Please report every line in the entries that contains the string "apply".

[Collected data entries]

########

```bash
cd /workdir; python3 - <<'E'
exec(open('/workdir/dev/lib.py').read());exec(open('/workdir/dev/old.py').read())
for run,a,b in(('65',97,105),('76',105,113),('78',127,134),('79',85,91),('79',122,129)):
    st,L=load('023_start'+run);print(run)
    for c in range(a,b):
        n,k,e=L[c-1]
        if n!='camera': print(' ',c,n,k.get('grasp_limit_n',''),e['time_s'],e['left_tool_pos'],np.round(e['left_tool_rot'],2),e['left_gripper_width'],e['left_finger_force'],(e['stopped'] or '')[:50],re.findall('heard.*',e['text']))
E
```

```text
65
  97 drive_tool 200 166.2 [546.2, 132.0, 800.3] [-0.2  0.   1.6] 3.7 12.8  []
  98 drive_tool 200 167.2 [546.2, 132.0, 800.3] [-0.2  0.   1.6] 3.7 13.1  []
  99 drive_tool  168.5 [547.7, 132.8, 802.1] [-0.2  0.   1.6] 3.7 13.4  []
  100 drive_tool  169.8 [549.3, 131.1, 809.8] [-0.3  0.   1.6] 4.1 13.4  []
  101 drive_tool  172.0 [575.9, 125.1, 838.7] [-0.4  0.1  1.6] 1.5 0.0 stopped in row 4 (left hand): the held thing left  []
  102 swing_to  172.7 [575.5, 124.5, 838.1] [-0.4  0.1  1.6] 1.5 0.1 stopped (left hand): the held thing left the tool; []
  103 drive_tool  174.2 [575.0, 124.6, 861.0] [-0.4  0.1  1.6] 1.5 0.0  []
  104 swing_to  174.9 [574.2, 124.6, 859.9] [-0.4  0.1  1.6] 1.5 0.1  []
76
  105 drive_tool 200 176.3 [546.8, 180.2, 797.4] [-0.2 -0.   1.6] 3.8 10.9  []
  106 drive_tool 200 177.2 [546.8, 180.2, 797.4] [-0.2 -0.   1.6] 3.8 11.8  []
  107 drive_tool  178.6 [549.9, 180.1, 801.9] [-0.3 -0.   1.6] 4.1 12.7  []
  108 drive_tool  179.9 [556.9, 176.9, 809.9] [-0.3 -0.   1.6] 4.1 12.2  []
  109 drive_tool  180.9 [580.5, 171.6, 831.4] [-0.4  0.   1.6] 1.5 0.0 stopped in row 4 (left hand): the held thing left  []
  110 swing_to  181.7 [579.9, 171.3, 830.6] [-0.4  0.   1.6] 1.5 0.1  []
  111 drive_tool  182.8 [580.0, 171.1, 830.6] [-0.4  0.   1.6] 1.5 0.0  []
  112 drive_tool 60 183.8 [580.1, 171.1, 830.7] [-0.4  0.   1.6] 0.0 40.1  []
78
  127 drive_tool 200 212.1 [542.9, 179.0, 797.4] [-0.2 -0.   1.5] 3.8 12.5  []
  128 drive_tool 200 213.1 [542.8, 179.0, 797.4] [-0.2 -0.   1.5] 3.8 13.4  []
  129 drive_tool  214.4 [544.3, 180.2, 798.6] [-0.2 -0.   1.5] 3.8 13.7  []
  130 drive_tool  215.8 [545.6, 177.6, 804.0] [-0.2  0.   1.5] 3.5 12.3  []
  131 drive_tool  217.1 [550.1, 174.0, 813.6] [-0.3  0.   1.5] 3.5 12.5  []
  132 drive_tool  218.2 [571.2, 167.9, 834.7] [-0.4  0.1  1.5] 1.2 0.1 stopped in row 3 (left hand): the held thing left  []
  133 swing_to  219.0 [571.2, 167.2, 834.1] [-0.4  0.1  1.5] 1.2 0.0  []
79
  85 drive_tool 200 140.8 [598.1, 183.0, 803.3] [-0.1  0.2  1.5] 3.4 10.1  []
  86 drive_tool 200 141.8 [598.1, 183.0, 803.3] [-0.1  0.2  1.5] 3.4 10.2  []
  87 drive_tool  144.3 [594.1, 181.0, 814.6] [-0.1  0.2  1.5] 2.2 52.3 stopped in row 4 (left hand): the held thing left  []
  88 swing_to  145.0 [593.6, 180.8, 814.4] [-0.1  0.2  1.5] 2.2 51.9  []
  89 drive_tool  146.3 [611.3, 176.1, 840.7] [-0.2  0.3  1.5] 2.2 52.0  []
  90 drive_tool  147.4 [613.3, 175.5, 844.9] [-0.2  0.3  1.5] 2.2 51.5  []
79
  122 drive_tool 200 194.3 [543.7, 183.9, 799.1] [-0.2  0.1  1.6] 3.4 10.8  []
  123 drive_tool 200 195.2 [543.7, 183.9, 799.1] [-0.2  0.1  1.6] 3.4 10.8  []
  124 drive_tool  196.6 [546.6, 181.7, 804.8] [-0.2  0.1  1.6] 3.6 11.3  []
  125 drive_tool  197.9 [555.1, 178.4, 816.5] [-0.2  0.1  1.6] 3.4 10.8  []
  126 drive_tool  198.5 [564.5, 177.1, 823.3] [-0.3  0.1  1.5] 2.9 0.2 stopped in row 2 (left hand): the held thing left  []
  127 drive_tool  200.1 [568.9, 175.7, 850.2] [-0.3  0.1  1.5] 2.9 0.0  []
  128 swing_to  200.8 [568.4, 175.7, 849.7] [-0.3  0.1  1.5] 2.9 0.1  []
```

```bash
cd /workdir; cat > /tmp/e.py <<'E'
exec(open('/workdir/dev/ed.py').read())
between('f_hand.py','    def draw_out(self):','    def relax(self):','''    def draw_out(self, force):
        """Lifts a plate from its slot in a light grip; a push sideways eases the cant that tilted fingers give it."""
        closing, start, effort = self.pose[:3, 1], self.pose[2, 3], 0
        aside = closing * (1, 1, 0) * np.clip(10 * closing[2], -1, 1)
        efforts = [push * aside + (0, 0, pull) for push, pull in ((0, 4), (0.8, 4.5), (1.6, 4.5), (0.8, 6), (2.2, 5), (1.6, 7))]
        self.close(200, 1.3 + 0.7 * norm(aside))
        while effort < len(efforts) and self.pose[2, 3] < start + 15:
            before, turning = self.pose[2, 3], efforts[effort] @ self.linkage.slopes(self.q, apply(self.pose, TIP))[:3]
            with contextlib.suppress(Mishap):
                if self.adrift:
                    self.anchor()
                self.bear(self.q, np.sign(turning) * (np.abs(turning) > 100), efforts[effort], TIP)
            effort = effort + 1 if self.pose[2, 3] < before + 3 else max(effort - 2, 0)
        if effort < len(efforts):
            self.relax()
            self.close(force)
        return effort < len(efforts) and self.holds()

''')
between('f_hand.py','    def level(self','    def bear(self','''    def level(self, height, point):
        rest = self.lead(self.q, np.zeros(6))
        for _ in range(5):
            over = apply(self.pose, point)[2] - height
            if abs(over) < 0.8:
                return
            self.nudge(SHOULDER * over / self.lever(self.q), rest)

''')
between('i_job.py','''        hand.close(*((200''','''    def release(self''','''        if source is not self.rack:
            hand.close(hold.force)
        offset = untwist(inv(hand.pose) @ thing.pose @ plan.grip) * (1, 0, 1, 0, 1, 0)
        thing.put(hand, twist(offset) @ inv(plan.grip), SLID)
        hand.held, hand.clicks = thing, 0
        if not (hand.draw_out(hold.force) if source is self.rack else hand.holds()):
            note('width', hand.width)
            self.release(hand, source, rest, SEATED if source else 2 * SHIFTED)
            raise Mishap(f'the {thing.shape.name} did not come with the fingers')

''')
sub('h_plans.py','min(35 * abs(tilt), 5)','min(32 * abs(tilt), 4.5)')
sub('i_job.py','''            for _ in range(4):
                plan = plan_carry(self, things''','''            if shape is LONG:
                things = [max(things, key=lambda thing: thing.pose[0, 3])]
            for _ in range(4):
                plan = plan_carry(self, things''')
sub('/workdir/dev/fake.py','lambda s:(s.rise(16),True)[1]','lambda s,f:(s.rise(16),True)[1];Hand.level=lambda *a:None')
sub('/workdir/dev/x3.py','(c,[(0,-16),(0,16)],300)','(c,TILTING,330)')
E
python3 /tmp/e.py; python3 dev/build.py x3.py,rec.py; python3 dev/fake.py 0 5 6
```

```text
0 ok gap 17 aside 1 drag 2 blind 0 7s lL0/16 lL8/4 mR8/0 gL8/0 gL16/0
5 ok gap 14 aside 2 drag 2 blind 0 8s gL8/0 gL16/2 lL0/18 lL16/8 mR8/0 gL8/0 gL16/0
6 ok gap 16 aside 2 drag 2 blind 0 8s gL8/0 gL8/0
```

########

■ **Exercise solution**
            before, turning = self.pose[2, 3], efforts[effort] @ self.linkage.slopes(self.q, apply(self.pose, TIP))[:3]
            over = apply(self.pose, point)[2] - height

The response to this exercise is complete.